Hubble Space Telescope Observations of Accretion-Induced Star Formation in the Tadpole Galaxy Kiso 5639
Debra Meloy Elmegreen, Bruce G. Elmegreen, Jorge Sanchez Almeida,, Casiana Munoz-Tunon, Jairo Mendez-Abreu, John S. Gallagher, Marc Rafelski,, Mercedes Filho, Daniel Ceverino

TL;DR
This study uses Hubble Space Telescope observations to investigate how accretion of metal-poor gas triggers star formation in the Tadpole Galaxy Kiso 5639, revealing detailed properties of its star-forming regions and clusters.
Contribution
It provides new multi-wavelength imaging data and analysis of star formation triggered by gas accretion in Kiso 5639, including star cluster properties and gas dynamics.
Findings
Star-forming head contains ~10^6 solar masses of young stars.
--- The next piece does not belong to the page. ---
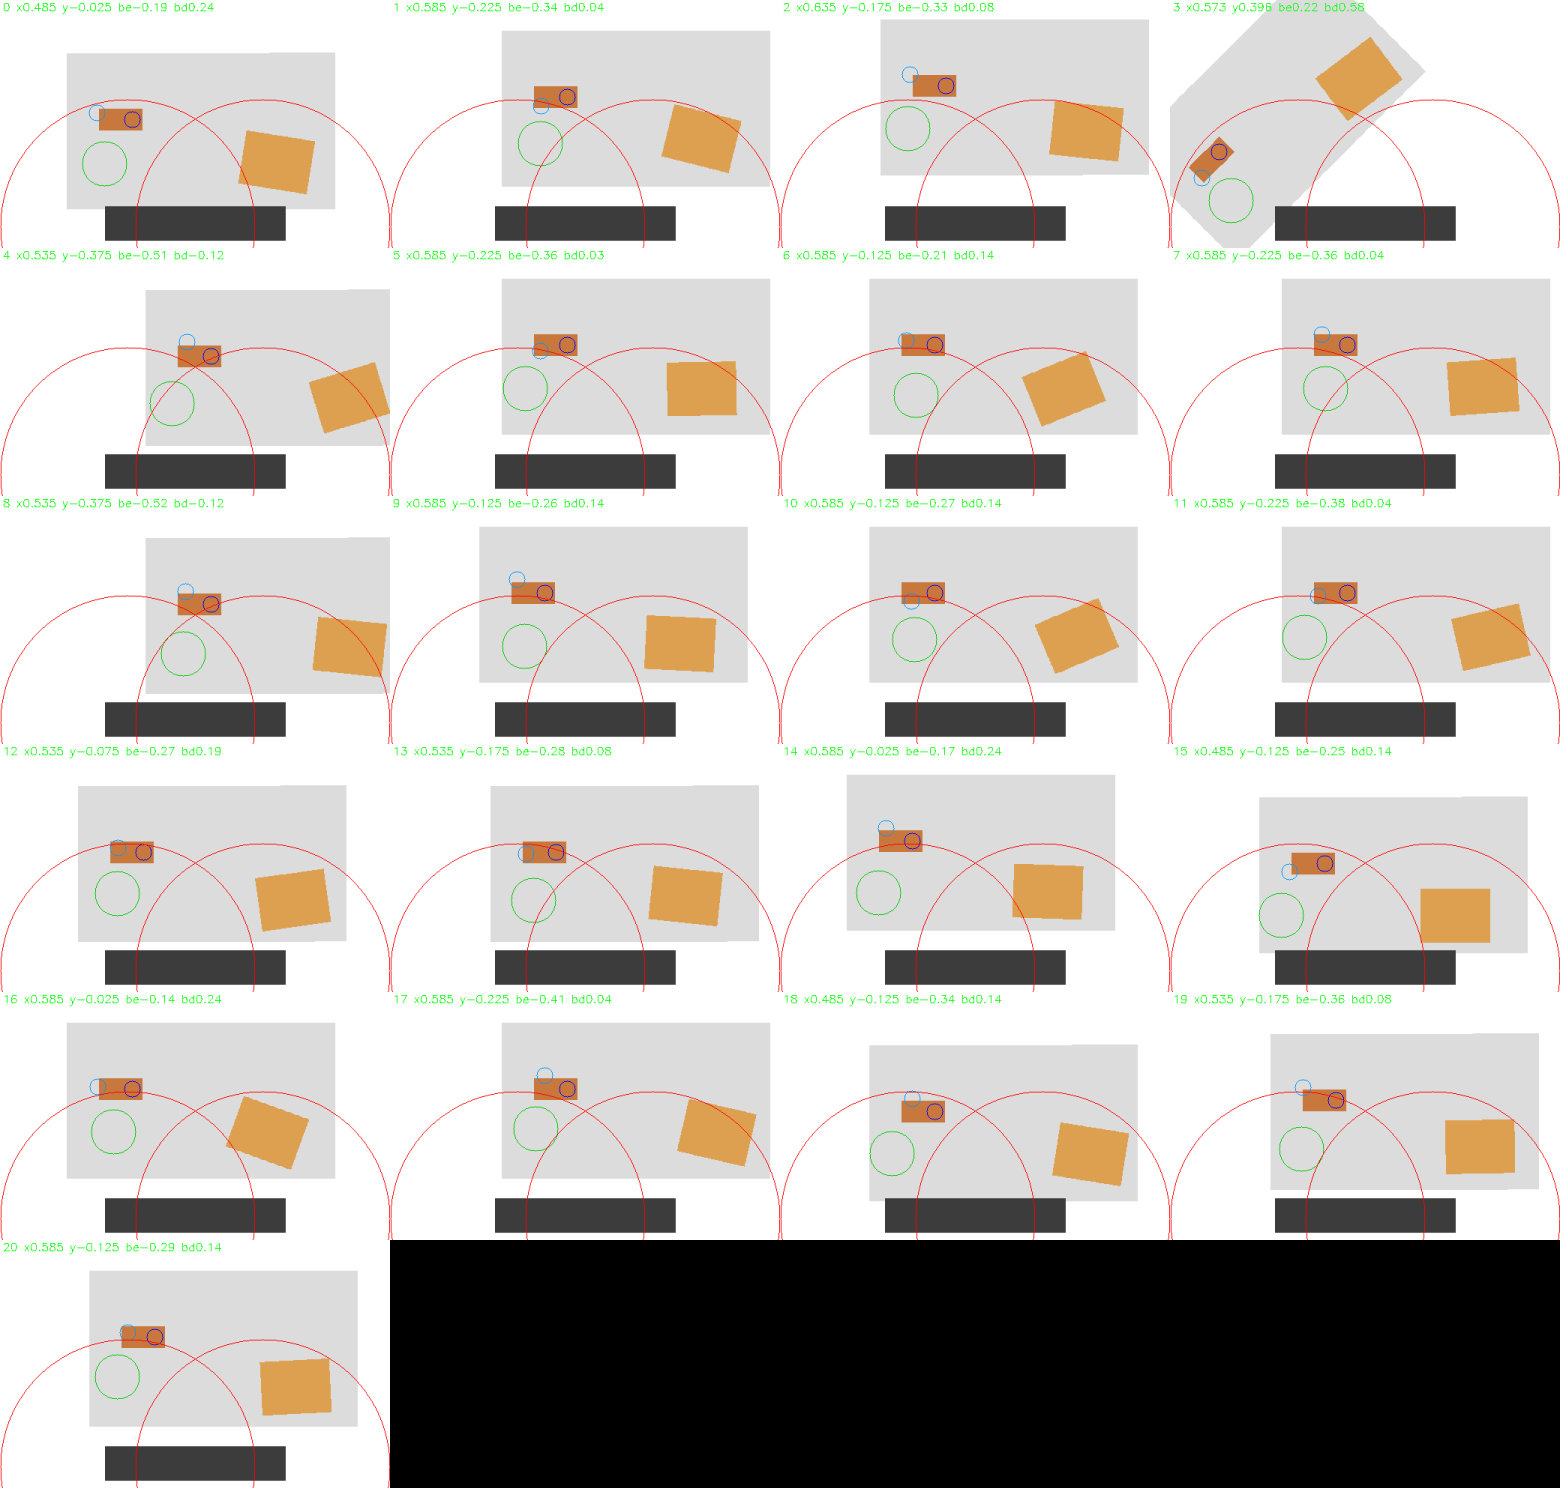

Star clusters follow a power-law mass distribution with slope -1.73.
Star formation rate exceeds typical rates unless accreted gas density is significantly higher.
Abstract
The tadpole galaxy Kiso 5639 has a slowly rotating disk with a drop in metallicity at its star-forming head, suggesting that star formation was triggered by the accretion of metal-poor gas. We present multi-wavelength HST WFC3 images of UV through I band plus Halpha to search for peripheral emission and determine the properties of various regions. The head has a mass in young stars of ~10^6 Mo and an ionization rate of 6.4x10^51 s^{-1}, equivalent to ~2100 O9-type stars. There are four older star-forming regions in the tail, and an underlying disk with a photometric age of ~1 Gyr. The mass distribution function of 61 star clusters is a power law with a slope of -1.73+-0.51. Fourteen young clusters in the head are more massive than 10^4 Mo, suggesting a clustering fraction of 30%-45%. Wispy filaments of Halpha emission and young stars extend away from the galaxy. Shells and holes in the…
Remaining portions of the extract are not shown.